Where are they doing it?
When are they doing it?

Can we buy tickets to watch?

And can I be the one to push the button?

And if I'm the one pushing the button,

do I really need to buy a ticket?

Yeah, it's happening
next week out at sea.

No one's invited to that.

But, uh, those of us who
served on the maiden voyage

are invited to a ceremony tomorrow.

It's in Bog Harbor because
they built part of the ship there.

The toilets, I think.

That's fun. That's exciting.

So why are you being all mopey about it?

Well, I'm probably not gonna go.

What? You have to go. It's a ceremony.

Ah, I don't know. I'm just not sure

I want to run into any
of my old shipmates.

Why not? Don't you want to reminisce

about the good ol' days?

Put on your little sailor suits

and dance around the town?

- Aw.
- I mean, I loved being in the navy,

but, uh, it wasn't all great.

- There was this one incident.
- Wha... ? What happened?

Just a silly little mistake.

Did you launch the nukes
accidentally on purpose,

- wink-wink?
- No.

Did you fall in love with a mermaid,

and then she became human for you,

then she missed the ocean,
and she returned to the sea,

- and you never got over it?
- No, not that.

Teddy, just tell us the story!

- Sorry.
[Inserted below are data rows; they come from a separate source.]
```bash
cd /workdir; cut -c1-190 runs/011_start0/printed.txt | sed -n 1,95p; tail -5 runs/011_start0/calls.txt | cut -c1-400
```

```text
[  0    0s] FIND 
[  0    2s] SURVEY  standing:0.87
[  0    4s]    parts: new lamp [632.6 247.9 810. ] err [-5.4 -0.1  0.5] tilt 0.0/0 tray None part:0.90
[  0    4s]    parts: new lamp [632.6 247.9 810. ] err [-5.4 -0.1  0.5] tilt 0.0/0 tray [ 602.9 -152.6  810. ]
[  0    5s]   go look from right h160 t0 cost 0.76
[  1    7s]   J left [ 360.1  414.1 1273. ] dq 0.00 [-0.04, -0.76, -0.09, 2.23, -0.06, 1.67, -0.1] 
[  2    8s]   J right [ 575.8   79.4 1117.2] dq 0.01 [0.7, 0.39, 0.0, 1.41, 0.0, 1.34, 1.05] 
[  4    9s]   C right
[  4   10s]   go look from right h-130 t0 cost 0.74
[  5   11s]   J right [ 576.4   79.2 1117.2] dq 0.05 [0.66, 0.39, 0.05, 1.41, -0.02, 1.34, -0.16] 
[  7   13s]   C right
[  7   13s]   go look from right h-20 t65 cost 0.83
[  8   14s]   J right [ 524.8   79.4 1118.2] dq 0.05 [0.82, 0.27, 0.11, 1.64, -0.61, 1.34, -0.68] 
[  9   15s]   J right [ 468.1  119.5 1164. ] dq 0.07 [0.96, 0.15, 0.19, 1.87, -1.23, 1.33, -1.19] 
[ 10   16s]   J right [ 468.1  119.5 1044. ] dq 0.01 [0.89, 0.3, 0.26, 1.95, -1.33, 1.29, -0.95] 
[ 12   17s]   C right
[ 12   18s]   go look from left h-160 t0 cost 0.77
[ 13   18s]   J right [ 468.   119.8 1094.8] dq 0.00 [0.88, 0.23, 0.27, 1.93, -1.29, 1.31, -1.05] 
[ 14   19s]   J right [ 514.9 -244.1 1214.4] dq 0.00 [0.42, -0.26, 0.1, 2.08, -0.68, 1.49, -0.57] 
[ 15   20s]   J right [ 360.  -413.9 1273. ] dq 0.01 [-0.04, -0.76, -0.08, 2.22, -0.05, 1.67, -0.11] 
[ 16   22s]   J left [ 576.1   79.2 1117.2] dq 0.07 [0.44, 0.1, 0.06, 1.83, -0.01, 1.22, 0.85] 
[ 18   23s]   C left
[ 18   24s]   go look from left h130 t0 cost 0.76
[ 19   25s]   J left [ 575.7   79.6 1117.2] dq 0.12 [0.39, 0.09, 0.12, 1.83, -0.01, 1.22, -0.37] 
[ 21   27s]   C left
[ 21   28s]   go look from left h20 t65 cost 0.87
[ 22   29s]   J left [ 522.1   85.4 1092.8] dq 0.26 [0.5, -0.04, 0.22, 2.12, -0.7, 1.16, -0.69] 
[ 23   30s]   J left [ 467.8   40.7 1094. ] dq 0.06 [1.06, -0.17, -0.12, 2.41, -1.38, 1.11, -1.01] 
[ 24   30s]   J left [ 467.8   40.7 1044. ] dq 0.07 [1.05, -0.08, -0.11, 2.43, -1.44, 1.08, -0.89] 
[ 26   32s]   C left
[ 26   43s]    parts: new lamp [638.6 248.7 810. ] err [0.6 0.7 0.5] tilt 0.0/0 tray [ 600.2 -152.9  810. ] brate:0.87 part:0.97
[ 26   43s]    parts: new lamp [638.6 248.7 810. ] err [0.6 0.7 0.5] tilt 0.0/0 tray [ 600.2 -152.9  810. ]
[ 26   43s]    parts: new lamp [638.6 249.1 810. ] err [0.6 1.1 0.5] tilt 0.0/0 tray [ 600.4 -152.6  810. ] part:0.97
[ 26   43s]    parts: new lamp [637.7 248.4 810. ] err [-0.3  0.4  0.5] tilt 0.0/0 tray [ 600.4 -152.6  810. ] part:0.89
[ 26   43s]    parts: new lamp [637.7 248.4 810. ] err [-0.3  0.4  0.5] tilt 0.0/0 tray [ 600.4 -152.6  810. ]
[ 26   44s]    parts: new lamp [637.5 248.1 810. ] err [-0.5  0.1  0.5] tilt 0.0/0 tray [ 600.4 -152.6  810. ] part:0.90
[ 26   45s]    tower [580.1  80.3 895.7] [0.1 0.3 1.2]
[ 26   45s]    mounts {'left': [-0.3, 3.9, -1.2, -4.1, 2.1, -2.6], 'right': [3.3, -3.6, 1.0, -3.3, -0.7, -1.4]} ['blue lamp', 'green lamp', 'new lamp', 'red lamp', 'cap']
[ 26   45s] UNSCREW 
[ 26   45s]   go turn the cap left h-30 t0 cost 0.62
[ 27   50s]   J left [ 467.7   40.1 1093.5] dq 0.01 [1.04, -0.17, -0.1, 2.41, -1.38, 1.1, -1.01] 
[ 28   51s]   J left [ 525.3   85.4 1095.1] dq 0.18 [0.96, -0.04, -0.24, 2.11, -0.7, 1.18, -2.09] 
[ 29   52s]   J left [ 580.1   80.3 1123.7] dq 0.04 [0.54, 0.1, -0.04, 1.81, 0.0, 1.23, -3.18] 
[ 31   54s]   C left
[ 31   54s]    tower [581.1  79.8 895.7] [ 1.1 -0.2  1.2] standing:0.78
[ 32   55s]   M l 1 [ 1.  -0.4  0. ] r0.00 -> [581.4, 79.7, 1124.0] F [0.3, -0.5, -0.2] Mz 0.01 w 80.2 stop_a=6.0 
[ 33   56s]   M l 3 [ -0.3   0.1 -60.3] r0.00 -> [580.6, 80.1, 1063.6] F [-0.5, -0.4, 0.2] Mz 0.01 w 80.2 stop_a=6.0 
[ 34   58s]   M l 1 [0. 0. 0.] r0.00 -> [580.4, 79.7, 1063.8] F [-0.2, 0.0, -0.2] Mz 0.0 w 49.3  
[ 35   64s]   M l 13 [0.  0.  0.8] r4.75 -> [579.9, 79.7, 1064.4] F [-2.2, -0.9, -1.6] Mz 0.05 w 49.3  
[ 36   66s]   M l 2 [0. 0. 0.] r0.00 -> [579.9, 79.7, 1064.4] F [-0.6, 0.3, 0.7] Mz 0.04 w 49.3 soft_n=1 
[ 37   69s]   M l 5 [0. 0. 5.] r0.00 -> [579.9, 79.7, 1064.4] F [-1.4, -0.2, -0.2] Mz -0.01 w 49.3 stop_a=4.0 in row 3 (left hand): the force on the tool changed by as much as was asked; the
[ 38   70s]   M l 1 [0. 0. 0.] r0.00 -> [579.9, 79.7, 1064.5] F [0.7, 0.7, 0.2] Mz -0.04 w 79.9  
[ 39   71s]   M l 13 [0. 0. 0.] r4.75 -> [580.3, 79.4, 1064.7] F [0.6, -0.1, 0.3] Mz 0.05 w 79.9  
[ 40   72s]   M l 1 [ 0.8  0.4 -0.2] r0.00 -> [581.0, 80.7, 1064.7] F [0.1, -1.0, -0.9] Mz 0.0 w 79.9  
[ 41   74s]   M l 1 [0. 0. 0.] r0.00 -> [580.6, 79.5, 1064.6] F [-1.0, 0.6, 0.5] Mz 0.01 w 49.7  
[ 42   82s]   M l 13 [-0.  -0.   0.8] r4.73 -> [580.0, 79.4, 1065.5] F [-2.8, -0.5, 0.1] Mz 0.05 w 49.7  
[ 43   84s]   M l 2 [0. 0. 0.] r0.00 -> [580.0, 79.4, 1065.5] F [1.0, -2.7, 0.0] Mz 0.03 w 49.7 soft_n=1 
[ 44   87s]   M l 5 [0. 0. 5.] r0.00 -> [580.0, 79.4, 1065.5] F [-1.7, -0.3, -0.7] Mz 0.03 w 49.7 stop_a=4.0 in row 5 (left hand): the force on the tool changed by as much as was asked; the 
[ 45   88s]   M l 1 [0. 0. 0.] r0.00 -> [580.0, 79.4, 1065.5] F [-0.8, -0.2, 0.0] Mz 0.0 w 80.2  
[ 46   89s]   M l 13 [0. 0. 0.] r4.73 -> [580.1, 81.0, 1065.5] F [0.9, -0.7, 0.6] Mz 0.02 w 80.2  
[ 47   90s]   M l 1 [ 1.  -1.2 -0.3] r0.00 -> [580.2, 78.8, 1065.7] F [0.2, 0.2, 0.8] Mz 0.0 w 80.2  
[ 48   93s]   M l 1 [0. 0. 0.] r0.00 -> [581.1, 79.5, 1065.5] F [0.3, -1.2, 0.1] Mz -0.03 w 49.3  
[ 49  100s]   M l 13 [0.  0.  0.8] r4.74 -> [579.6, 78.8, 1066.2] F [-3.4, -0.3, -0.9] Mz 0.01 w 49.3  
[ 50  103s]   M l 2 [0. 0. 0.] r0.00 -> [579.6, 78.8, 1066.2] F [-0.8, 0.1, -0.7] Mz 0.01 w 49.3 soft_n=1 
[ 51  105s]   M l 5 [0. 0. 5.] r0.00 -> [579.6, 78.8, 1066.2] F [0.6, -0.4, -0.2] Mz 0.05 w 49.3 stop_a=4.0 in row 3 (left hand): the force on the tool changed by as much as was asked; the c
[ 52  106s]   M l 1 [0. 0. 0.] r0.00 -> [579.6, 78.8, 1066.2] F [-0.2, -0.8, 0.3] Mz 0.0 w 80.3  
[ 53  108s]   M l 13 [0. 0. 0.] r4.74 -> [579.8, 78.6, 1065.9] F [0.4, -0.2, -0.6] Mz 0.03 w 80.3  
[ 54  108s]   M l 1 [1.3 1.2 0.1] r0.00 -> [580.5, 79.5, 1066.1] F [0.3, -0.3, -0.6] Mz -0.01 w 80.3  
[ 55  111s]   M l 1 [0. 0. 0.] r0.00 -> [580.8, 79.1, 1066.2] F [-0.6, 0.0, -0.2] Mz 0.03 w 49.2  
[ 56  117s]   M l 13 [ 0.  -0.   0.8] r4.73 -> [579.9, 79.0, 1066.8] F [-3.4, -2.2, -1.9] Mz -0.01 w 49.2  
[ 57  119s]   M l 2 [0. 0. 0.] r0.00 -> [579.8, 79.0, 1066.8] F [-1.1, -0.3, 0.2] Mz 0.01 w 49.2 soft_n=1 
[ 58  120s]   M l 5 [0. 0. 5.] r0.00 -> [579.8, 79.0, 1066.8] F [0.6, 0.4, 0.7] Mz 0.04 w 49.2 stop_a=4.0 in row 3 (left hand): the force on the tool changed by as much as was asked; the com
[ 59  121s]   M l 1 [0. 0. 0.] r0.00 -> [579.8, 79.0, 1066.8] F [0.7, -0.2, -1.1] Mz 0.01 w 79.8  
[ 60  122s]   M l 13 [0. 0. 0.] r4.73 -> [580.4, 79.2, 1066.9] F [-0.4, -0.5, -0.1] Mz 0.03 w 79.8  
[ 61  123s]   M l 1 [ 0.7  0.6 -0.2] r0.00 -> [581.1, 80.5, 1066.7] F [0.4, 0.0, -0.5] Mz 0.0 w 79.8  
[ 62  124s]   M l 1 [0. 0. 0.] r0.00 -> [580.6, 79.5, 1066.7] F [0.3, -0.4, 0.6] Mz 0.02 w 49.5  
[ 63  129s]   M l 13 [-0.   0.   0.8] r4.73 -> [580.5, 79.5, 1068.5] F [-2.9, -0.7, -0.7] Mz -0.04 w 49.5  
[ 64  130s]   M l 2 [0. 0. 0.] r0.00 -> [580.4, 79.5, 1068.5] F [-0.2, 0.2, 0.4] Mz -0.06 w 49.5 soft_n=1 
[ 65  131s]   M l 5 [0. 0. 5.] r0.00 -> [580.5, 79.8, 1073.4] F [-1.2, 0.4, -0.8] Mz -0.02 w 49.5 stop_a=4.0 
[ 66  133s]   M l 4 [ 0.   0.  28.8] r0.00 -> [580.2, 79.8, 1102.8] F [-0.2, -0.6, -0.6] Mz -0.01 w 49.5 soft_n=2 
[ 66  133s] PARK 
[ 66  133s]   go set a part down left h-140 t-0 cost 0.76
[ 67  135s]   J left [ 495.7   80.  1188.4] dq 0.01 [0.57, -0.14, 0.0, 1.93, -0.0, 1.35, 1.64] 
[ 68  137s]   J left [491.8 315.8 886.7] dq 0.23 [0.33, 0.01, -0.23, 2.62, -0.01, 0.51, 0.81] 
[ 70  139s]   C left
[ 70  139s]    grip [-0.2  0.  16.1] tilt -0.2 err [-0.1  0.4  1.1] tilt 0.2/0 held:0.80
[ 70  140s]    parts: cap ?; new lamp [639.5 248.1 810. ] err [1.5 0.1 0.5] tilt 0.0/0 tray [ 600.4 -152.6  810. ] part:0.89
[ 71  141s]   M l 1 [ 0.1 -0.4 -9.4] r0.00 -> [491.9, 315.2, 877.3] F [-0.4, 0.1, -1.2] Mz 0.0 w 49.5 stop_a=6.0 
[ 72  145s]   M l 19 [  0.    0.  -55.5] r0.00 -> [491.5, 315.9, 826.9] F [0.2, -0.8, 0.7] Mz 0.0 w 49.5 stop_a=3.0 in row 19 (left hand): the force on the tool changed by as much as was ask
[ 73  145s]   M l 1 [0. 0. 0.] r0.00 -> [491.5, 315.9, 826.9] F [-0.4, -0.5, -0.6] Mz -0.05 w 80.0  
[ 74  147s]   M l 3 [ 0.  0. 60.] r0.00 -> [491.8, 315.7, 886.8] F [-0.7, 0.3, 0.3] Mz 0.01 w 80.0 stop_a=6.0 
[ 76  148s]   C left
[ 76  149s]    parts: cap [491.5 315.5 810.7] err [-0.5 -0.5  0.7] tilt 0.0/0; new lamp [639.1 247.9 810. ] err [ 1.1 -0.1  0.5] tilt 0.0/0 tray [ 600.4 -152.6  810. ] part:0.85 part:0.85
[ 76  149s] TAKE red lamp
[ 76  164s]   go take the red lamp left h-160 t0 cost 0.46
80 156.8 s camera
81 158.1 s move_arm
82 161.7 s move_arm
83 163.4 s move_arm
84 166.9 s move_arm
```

Sorry.
- (groans) All right, fine.

We were in the middle of a deployment

in the middle of the Pacific,

and it was the middle of the night.

LOUISE: Lot of middles, Malcolm.

TEDDY: I was scrubbing the
deck when an officer came by.


You always have to salute
an officer, so I did.


- But he was a ghost.
- No, he was really there.

But what wasn't there

was a railing, so I kind
of fell into the ocean.


(screams)

Which happens sometimes
but almost never.

They rang the bell and stopped
the ship and fished me out.

And everyone woke up and
saw it. It was not great.

So, hey, you fell off your ship one time

and had to get rescued. Big deal.

- Two times.
- Two times?

Yeah. I-I fell off a second
time, on the same night.

Yeah, I was showing some guys
how easy it is to fall in.


And then I fell in again.

(screams)

Oh, Teddy.

I mean, that's not that bad.

It was bad. I got a nickname.

- Captain Drippy?
- Admiral Belly Flop?

- Double-Dip.
- Double-Dip? Oh, that's good.

- Sorry.
- For the rest of the deployment,

everyone called me Double-Dip.

Then that's all I was to everybody.

So that's why I don't want to go

to the farewell ceremony tomorrow.

No, you got to go.

Lin, it doesn't sound
like Teddy wants to go.

He needs to go.

- I do?
- Yes. Otherwise, they win.

- They do?
- Yeah.

But if you go, you win.

You'll show them you don't
care about some dumb nickname.

But I kind of do care about it.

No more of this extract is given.